Arm is suing Qualcomm and Nuvia, a startup that acquired the chipmaker in 2021, alleging that the companies violated the licenses they have to use Arm’s processor designs and architecture (through Reuters). Arm’s argument is that the licenses it gave Nuvia before it was acquired are not valid now that it is under new ownership. If Arm wins the lawsuit, Qualcomm could be forced to destroy all the work it’s done with the specific licenses in question — a significant blow to its ambitions to create desktop and server chips using Nuvia’s technology.
Qualcomm hasn’t been quiet about its goals, or the role the Nuvia acquisition plays in them. Earlier this year, Cristiano Amon, the CEO, told: The edge“As soon as I was named CEO, I took over a company called Nuvia because we wanted to have the best CPU team on the market.” He said that “you can expect Qualcomm to strive to take the leadership position in performance. We will have to execute it. Our first product should be put to the test next year. In 2023 it will go commercial. We are there publicly and people will be able to measure it.”

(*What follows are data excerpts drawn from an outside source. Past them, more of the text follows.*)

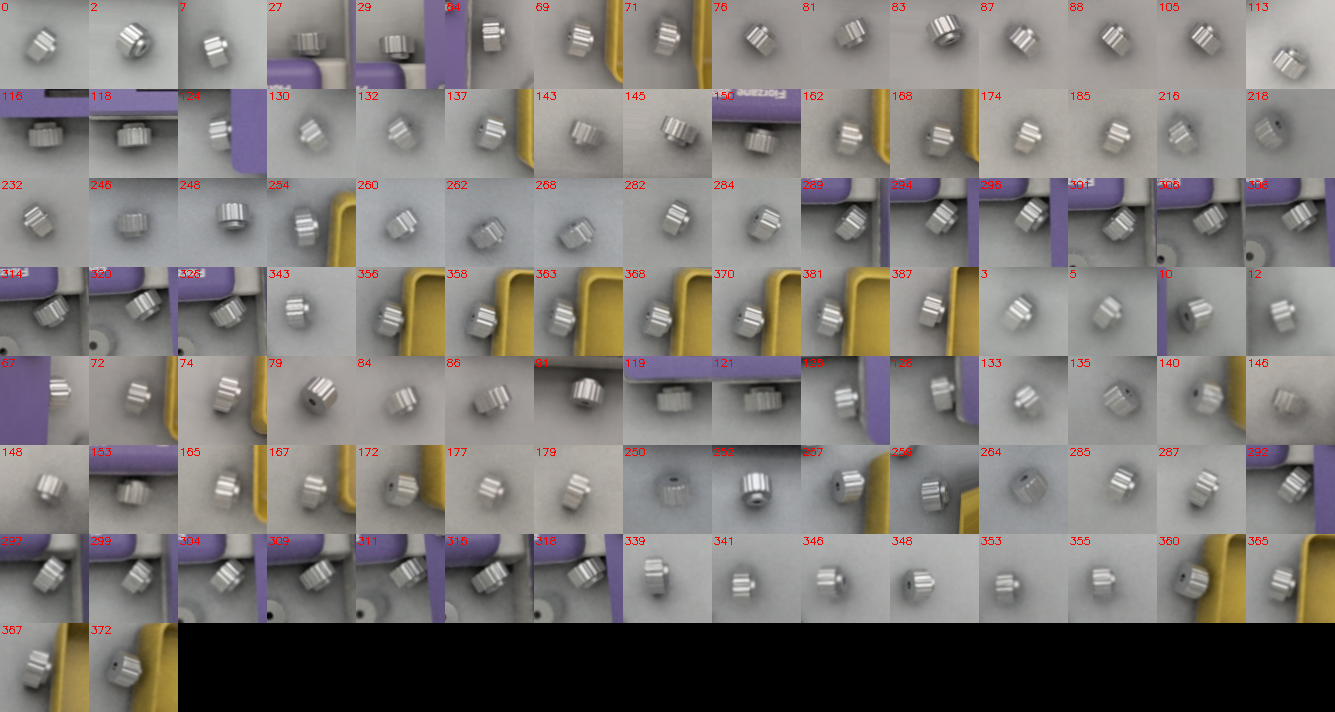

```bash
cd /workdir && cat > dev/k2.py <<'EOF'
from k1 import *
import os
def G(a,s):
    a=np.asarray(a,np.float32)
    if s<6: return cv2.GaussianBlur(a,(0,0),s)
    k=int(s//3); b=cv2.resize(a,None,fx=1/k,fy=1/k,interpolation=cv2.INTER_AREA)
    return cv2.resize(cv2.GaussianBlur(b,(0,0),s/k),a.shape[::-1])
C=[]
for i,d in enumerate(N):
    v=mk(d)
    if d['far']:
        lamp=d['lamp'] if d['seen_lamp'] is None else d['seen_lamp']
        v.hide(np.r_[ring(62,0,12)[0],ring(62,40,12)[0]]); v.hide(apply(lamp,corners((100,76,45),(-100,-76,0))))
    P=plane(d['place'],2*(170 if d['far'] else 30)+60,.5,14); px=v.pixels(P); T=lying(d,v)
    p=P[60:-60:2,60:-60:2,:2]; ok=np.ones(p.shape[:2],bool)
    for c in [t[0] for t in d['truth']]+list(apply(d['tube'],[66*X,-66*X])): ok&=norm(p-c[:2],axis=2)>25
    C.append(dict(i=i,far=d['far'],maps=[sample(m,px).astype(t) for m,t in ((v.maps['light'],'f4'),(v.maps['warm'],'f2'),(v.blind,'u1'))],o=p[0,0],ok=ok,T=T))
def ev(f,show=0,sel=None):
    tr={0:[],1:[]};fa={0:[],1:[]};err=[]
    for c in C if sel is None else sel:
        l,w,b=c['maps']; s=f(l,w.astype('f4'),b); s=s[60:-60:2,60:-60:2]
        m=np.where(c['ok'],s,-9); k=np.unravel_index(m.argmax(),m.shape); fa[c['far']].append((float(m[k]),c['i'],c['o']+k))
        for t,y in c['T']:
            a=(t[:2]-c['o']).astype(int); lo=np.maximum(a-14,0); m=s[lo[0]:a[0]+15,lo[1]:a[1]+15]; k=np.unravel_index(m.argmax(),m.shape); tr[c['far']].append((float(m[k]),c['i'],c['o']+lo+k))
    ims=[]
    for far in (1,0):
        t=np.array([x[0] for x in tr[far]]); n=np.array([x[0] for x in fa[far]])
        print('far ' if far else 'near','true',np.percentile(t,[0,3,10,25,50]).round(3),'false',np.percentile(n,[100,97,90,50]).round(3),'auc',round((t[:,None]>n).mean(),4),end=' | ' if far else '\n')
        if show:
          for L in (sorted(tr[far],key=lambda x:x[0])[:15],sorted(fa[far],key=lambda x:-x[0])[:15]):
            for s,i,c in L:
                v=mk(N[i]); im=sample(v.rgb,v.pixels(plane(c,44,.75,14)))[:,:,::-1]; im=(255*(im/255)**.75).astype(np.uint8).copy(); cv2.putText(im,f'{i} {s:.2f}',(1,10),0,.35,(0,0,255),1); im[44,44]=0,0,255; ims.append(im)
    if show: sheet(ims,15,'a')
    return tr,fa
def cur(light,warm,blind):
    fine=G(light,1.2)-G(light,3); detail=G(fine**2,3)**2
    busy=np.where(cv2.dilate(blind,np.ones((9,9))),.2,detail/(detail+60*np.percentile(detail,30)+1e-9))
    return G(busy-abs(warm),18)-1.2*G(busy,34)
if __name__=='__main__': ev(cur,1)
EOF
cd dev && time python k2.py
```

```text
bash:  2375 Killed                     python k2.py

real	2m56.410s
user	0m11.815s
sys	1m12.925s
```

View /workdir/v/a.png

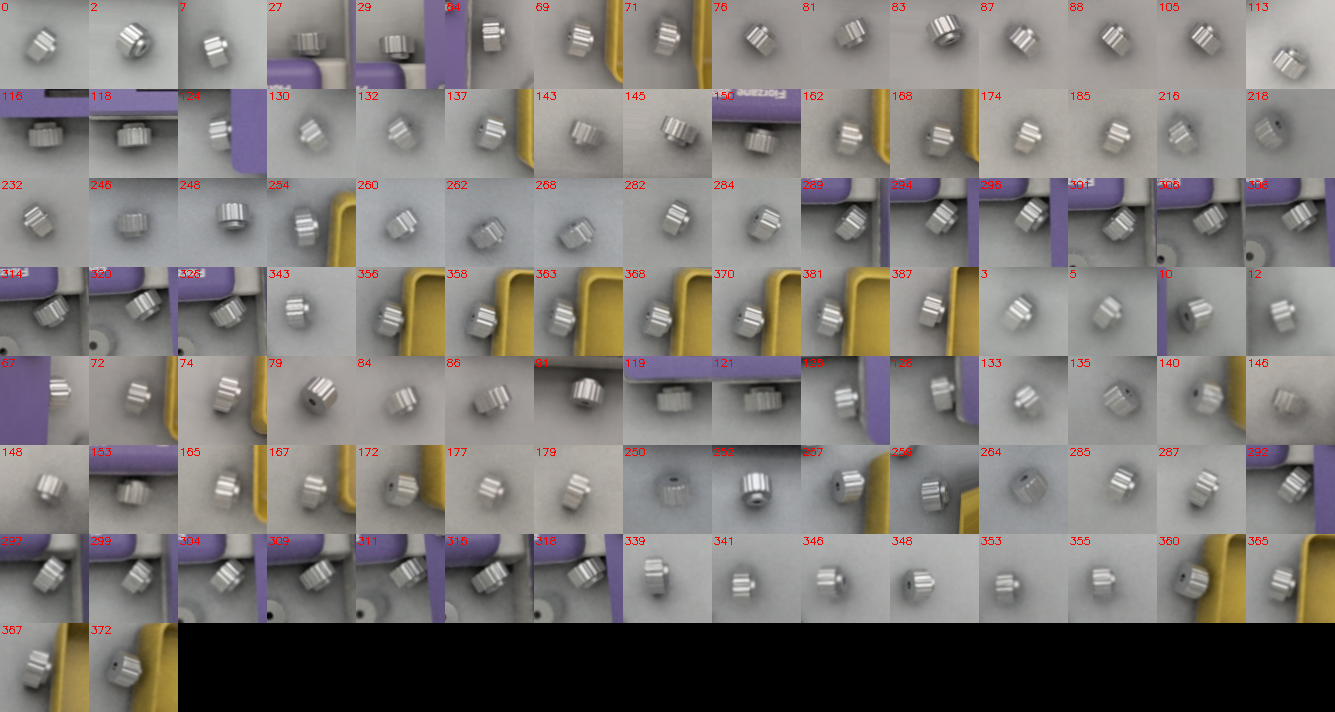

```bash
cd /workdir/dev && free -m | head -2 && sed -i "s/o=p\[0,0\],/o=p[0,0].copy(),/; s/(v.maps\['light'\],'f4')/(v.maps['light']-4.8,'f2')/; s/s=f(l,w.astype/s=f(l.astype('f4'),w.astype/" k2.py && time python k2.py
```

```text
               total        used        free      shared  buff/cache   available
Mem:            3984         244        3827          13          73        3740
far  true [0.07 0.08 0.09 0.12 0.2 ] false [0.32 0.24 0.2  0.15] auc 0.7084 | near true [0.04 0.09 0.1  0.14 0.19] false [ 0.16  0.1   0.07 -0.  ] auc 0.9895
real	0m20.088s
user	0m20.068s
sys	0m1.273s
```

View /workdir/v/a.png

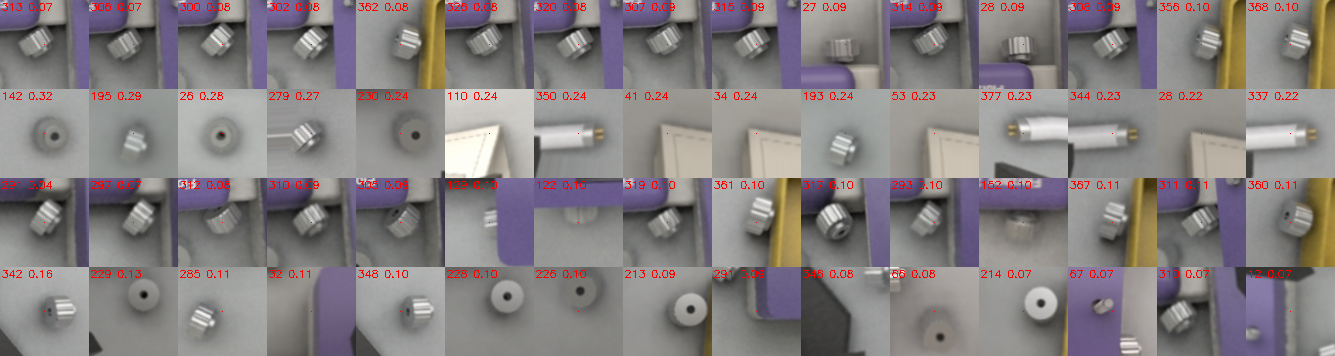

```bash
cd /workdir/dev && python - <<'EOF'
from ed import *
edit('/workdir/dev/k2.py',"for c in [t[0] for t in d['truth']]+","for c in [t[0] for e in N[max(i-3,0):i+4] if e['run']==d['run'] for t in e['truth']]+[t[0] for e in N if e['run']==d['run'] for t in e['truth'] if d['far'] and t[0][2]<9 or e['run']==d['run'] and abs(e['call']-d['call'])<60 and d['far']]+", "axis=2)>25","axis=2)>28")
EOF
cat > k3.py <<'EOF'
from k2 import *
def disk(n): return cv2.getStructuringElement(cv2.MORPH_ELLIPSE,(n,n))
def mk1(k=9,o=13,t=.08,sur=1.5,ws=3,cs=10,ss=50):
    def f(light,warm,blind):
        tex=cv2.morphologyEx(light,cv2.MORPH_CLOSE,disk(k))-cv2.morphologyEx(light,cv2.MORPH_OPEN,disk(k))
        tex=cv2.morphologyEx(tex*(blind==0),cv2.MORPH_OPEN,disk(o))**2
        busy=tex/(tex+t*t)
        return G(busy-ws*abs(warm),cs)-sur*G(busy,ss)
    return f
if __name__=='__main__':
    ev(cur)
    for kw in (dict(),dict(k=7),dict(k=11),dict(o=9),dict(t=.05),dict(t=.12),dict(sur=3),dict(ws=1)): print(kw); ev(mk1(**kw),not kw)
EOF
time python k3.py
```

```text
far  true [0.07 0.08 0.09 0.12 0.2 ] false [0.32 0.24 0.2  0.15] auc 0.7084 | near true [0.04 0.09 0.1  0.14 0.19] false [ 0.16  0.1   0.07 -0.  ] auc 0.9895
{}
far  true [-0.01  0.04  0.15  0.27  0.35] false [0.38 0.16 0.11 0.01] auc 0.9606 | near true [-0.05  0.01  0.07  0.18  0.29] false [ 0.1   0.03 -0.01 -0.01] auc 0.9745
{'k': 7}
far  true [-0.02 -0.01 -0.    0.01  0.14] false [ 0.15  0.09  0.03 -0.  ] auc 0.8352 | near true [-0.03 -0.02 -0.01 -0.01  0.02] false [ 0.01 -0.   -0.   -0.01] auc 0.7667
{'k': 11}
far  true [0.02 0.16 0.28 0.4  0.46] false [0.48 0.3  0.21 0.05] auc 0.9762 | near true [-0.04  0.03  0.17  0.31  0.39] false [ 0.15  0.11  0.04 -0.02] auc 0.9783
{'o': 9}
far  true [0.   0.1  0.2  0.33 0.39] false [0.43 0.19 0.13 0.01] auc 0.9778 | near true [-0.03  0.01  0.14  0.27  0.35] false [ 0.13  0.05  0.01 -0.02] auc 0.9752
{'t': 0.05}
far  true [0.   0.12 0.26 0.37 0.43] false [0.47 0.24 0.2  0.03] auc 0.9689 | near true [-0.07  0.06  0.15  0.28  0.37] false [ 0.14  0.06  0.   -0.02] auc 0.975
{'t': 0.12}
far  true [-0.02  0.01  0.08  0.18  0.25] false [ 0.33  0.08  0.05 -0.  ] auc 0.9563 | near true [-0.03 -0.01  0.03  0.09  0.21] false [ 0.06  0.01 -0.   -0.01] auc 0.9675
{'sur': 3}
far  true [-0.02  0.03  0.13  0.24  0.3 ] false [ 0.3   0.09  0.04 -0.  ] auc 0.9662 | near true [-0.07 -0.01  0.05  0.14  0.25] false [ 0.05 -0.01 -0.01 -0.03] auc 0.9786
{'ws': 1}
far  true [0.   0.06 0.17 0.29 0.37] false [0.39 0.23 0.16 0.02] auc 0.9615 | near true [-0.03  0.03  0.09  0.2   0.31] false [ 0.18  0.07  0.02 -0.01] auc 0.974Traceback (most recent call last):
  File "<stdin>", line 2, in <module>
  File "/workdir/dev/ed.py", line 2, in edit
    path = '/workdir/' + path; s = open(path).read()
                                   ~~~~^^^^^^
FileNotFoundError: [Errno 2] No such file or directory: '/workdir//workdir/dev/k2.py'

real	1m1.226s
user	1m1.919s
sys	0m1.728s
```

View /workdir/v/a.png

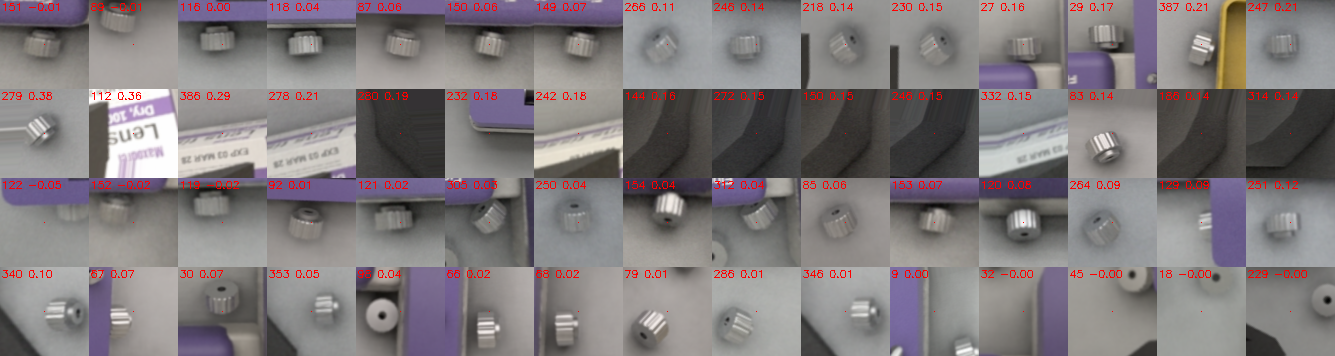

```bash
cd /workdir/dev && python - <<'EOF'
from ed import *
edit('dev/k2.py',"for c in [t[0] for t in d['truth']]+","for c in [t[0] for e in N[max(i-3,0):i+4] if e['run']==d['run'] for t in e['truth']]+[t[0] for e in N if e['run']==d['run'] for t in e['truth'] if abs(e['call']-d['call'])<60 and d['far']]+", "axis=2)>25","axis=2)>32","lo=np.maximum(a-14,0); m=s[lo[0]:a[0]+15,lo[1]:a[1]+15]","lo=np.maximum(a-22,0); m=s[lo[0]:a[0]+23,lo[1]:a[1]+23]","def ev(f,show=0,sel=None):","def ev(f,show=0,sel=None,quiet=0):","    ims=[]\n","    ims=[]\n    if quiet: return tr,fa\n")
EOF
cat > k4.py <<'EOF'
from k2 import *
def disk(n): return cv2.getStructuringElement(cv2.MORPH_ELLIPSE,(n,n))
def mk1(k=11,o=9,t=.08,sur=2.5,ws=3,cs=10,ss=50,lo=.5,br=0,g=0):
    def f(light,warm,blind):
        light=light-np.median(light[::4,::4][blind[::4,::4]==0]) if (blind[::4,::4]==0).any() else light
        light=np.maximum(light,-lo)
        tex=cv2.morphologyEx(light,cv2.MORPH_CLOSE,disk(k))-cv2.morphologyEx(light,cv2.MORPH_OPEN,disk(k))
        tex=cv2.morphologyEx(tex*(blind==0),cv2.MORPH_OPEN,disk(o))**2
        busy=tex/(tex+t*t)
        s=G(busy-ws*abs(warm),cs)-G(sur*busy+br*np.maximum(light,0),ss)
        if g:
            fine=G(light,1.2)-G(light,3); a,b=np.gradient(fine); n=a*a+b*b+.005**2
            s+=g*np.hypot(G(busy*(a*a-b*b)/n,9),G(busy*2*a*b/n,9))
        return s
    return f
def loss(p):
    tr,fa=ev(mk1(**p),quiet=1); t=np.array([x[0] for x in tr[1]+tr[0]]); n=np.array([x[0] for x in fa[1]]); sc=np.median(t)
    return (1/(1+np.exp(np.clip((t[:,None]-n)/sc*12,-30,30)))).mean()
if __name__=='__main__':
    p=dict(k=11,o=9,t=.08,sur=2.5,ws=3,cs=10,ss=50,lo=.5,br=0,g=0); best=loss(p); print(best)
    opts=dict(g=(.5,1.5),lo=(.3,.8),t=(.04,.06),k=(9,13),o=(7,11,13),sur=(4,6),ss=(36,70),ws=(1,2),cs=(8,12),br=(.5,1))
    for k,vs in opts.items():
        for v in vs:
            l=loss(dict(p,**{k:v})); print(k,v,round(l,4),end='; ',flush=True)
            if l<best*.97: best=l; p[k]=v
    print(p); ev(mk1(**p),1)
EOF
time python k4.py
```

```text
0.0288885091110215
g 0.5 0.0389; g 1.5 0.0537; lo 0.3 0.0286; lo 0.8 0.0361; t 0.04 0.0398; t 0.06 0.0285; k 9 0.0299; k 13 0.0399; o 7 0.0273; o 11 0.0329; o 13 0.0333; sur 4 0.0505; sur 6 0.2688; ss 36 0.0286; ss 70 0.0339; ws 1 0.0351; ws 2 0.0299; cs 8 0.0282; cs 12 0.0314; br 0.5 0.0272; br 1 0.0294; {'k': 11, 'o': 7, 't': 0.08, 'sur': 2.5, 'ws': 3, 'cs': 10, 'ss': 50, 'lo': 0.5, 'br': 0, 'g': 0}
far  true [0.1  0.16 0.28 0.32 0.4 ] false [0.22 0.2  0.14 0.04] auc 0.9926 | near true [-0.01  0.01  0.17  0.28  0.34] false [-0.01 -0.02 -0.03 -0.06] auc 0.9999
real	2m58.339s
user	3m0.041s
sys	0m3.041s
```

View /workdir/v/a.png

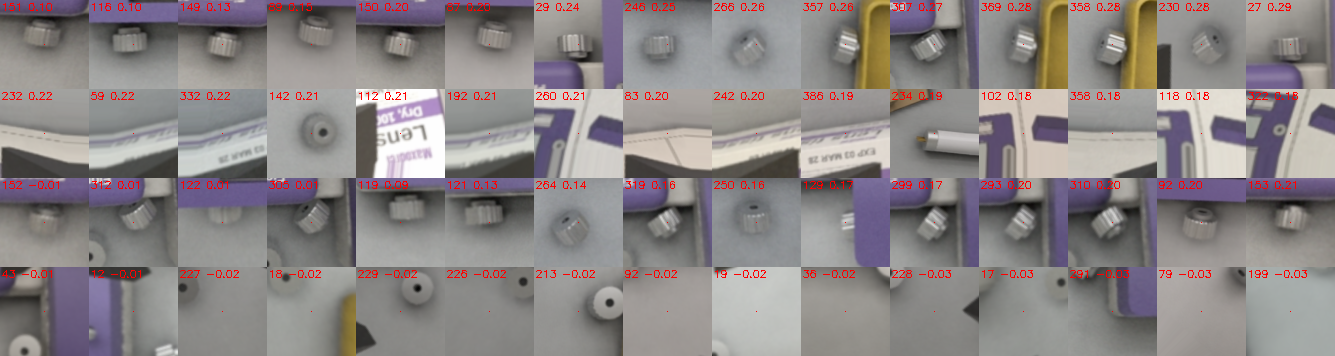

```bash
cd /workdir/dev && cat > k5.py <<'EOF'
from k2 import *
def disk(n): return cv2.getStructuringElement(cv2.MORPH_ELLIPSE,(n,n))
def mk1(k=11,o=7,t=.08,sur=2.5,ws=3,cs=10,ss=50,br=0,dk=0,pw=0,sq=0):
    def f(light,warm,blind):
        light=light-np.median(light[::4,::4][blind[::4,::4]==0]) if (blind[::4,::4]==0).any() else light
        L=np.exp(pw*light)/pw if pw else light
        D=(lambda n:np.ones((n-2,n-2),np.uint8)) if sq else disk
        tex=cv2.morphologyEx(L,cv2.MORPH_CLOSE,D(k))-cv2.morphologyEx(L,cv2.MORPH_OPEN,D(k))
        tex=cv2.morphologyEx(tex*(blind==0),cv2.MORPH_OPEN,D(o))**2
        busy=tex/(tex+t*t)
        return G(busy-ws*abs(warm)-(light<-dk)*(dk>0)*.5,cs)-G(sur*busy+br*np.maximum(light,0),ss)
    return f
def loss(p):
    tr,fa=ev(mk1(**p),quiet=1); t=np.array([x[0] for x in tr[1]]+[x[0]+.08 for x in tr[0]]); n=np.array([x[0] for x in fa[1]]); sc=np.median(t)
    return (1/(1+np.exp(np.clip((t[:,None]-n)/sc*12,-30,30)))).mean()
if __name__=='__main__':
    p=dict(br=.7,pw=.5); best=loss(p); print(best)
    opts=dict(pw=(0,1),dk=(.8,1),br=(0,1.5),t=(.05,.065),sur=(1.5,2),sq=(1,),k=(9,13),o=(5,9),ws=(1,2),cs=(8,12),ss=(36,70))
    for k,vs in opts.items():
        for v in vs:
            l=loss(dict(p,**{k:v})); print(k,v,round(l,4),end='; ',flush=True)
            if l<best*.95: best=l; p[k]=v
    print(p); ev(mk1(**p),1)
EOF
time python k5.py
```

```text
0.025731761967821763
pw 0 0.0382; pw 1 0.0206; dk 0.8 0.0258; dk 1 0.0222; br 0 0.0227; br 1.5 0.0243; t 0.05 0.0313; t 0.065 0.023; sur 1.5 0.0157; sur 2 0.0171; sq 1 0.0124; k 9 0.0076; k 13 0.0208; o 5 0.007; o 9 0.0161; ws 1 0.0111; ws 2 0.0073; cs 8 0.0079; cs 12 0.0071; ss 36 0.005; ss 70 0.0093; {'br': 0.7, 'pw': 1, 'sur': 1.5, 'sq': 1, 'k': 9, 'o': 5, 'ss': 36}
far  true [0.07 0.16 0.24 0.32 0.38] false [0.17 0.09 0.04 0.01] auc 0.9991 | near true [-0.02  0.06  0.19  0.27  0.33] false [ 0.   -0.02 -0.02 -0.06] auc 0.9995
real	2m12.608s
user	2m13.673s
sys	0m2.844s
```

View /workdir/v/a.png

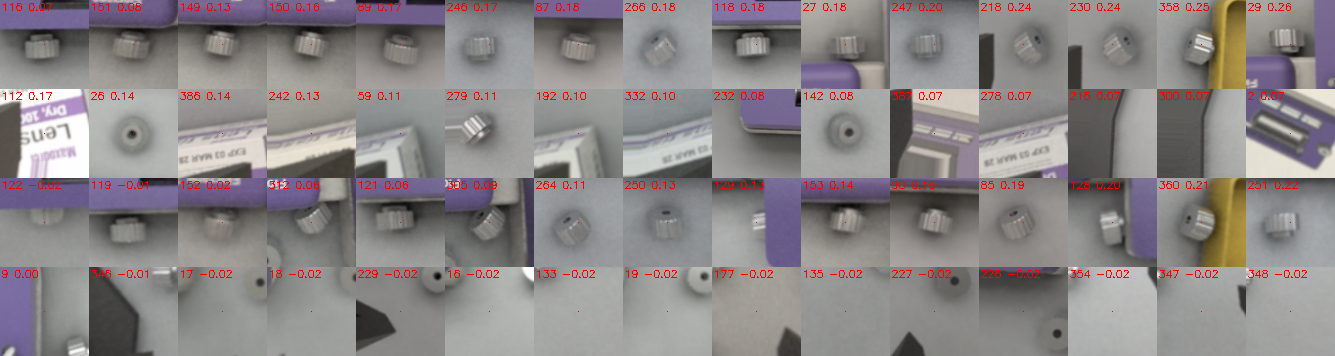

According to Arm’s complaint, which you can read in full below, in 2019 it licensed Nuvia to both use its “off-the-shelf” processor designs, and to build its own designs using Arm’s architecture. Arm also gave the startup “substantial, critical, and individualized support” for its work developing server-grade processors. Arm earns its money from licensing fees, as well as royalties from products sold with its technology, such as Nvida’s computing devices with Arm chips, or the MacBooks and iPhones that use Apple Silicon (Nuvia was founded by engineers who previously worked on the A-series chips in iPhones and iPads).
The problems apparently started when Qualcomm bought Nuvia for $1.4 billion. According to the complaint, Arm told Qualcomm it couldn’t use Nuvia’s licenses without Arm’s approval after the company indicated it planned to use the startup’s technology in several products. Arm’s lawyers claim it spent “more than a year” negotiating an agreement for Qualcomm’s use of Nuvia’s licenses.
Those efforts were apparently unsuccessful — Arm says it ended licenses in February 2022 and told Qualcomm it couldn’t use designs made with it. However, the company suspects that Qualcomm has continued to design chips with the licenses and plans to sell them.
In a statement to The edgeQualcomm’s general counsel Ann Chaplin said that “Arm has no right, contractual or otherwise, to attempt to interfere with Qualcomm’s or NUVIA’s innovations.” She continued, “Arm’s complaint ignores the fact that Qualcomm has broad, established licensing rights for its custom-designed CPUs, and we’re confident those rights will be upheld.”
There are reports that Qualcomm has purchased server processors from companies like Amazon. While the company has its own Arm licenses that aren’t tied to Nuvia (it built laptop chips before it took over), Bloomberg noticed earlier this month that the company is specifically “seeking customers for a product resulting from the purchase of chip startup Nuvia last year.”